$R^4$: A Racetrack Register File with Runtime Software Reconfiguration
Christian Hakert, Shuo-Han Chen, Kay Heider, Roland K\"uhn, Yun-Chih, Chen, Jens Teubner, Jian-Jia Chen

TL;DR
This paper introduces a dynamic racetrack register file architecture that reconfigures at runtime to optimize energy efficiency and reduce shifts, leveraging static analysis and simulation for effective reconfiguration.
Contribution
It presents a novel racetrack register file design with runtime reconfiguration between horizontal and vertical modes, improving energy efficiency and performance.
Findings
Dynamic reconfiguration reduces energy consumption by up to 6 times.
Static analysis guides effective runtime allocation decisions.

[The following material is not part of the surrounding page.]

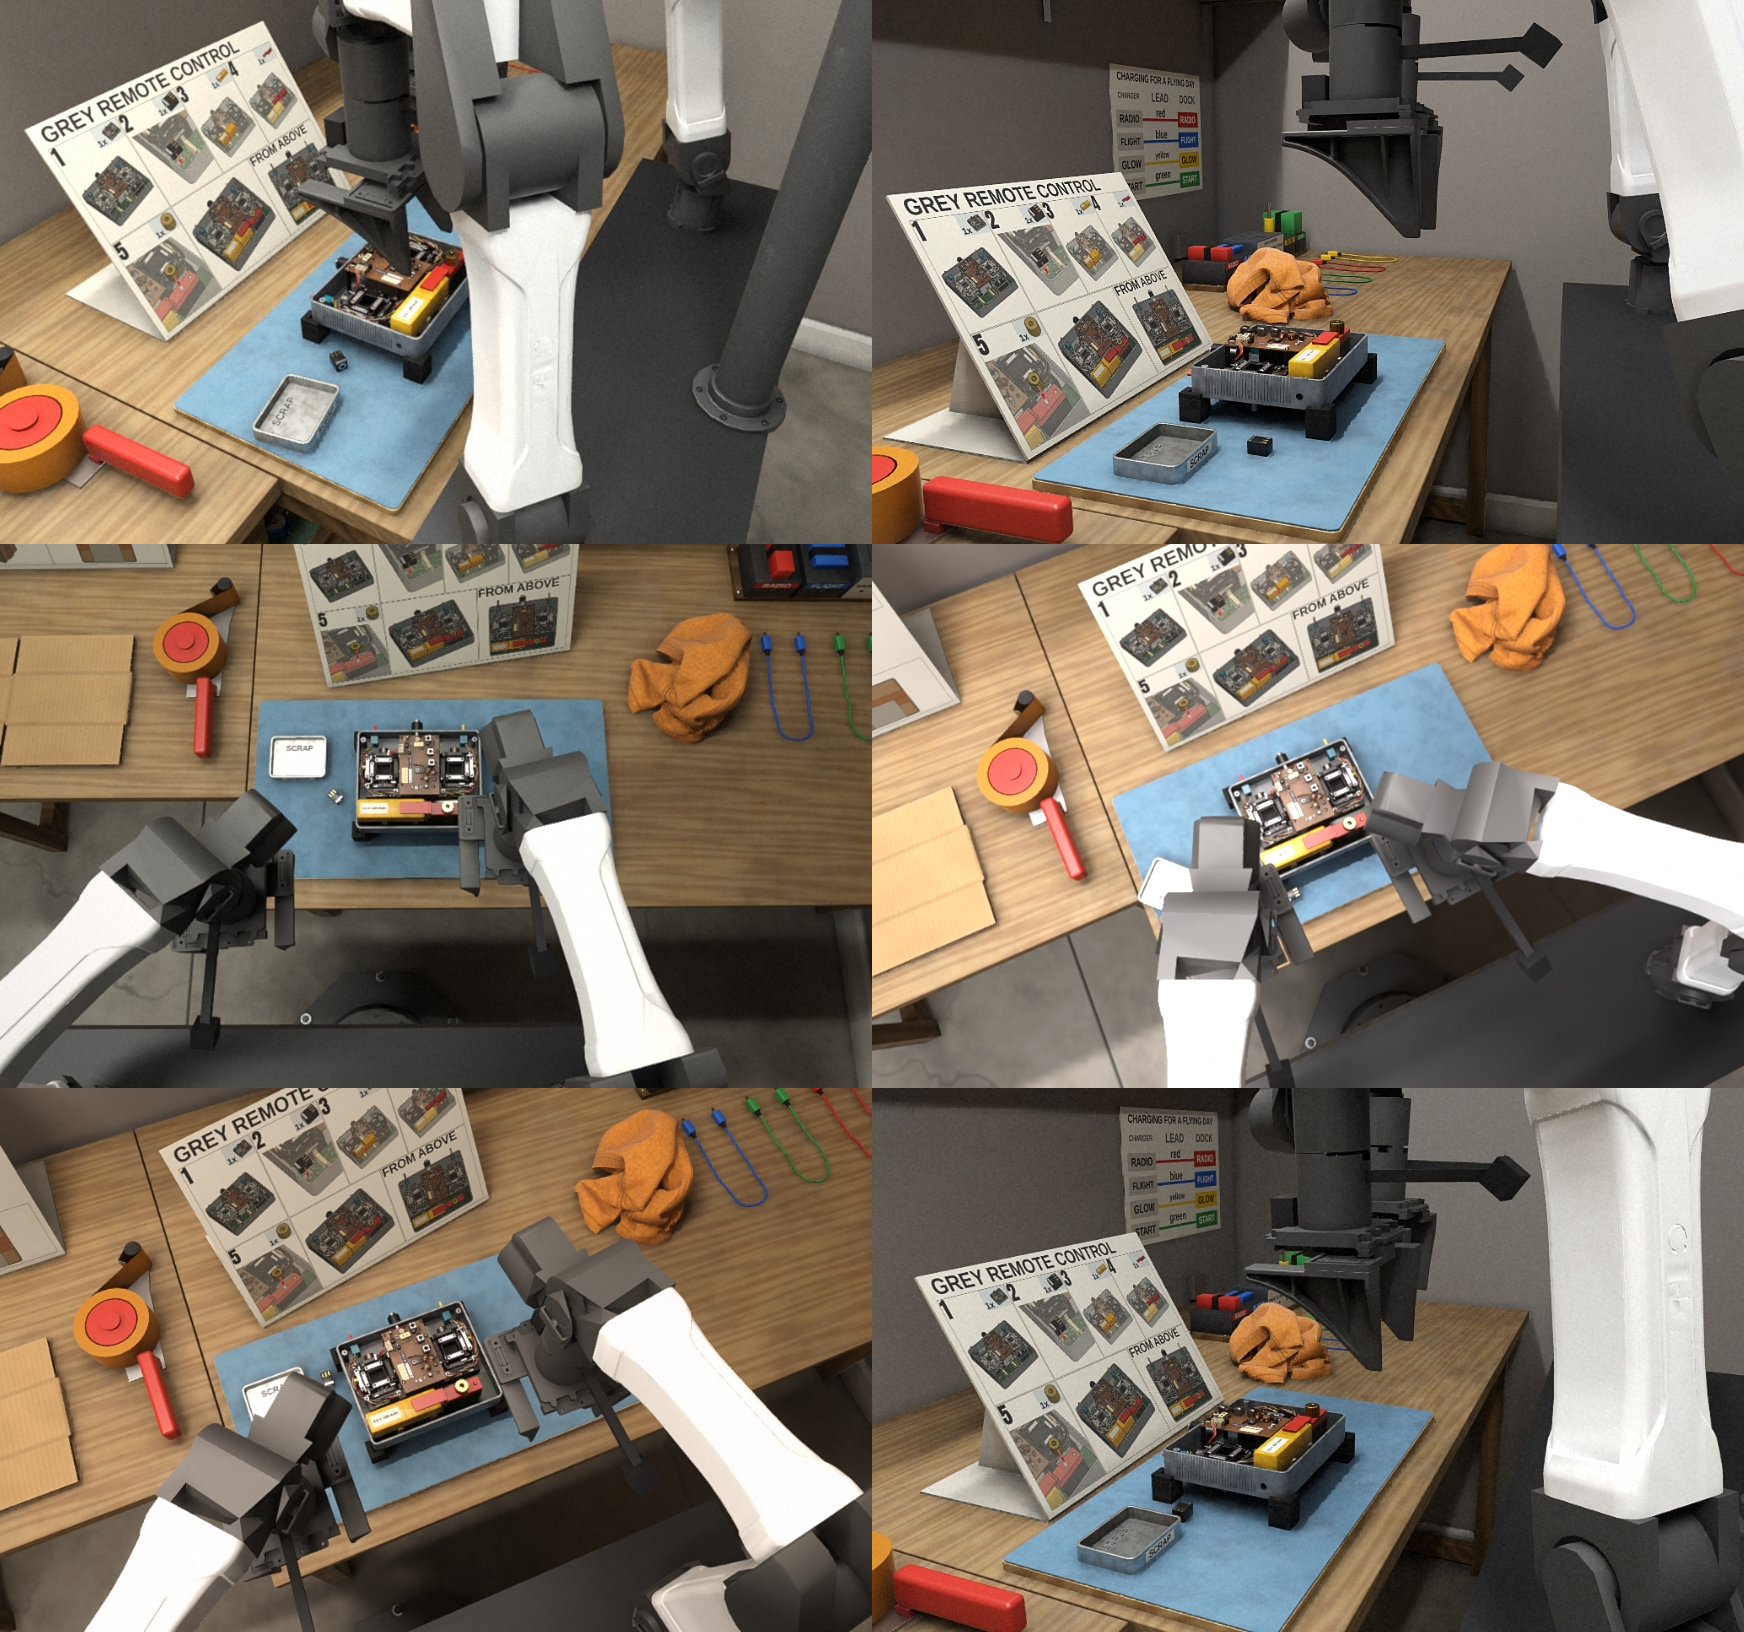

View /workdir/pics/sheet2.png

The approach is validated using custom gem5 simulations.
Abstract
Arising disruptive memory technologies continuously make their way into the memory hierarchy at various levels. Racetrack memory is one promising candidate for future memory due to the overall low energy consumption, access latency and high endurance. However, the access dependent shift property of racetrack memory can make it easily a poor candidate, when the number of shifts is not properly reduced. Therefore, we explore how a register file can be constructed by using non-volatile racetrack memories with a properly reduced number of shifts. Our proposed architecture allows allocating registers in a horizontal or vertical allocation mode, where registers are either scattered across nanotracks or allocated along tracks. In this paper, we propose a dynamic approach, where the allocation can be altered at any access between horizontal and vertical. Control flow graph based static program…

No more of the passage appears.